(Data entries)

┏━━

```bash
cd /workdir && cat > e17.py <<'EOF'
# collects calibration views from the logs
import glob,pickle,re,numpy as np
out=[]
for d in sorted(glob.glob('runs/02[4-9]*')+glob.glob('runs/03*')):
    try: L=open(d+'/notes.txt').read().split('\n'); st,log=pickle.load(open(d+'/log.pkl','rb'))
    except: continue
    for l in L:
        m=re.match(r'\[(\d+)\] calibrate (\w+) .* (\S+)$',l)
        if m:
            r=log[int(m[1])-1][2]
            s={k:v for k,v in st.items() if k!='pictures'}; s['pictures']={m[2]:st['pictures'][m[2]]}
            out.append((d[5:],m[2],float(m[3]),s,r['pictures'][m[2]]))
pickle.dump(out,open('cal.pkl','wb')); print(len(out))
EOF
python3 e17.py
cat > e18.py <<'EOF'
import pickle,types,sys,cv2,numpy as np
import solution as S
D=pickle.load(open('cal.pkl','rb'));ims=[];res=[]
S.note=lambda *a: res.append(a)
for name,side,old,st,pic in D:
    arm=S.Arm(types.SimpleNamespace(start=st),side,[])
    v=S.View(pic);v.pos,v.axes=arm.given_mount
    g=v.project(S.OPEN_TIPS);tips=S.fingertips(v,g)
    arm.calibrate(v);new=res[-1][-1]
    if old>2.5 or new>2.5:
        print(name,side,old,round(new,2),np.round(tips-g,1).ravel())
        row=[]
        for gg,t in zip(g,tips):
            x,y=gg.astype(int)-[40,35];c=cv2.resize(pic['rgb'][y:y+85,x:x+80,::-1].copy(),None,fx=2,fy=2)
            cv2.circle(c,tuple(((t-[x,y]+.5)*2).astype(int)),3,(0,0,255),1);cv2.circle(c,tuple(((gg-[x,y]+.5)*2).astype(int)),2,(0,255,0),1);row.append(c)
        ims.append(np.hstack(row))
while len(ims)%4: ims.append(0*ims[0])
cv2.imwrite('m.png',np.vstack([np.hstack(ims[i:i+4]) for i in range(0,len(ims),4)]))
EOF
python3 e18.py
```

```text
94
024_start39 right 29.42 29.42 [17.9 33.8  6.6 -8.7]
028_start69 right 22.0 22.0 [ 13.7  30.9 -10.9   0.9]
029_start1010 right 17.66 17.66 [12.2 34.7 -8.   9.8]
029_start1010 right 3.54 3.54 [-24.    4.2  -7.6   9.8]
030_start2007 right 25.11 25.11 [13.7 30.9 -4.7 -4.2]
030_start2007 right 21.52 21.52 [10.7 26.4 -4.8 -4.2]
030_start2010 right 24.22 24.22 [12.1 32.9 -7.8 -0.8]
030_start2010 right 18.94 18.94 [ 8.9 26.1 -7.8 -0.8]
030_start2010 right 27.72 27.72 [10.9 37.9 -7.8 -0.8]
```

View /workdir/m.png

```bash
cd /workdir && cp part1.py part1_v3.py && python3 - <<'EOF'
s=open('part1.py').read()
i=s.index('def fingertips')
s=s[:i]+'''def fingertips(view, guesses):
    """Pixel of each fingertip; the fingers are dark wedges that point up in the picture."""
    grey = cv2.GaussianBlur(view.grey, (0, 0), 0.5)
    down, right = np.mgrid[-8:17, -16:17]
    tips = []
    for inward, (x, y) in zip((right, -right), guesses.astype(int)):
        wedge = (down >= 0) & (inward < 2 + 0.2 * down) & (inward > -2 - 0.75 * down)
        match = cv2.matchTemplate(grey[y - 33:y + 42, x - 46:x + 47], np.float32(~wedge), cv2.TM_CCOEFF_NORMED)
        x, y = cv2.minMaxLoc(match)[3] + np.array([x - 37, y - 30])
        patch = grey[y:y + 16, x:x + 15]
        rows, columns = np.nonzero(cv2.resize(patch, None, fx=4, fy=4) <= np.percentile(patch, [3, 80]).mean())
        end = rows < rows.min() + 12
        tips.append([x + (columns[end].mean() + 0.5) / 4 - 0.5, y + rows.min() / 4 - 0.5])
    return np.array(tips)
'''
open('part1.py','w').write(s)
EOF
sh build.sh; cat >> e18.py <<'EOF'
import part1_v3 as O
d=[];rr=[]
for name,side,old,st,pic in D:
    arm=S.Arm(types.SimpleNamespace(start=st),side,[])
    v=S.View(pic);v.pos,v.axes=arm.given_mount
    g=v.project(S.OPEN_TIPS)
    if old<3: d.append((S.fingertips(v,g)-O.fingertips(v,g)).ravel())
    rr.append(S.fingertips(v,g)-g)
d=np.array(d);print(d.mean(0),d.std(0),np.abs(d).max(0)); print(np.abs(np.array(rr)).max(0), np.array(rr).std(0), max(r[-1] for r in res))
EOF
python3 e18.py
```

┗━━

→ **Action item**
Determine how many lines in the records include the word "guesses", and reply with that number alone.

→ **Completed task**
2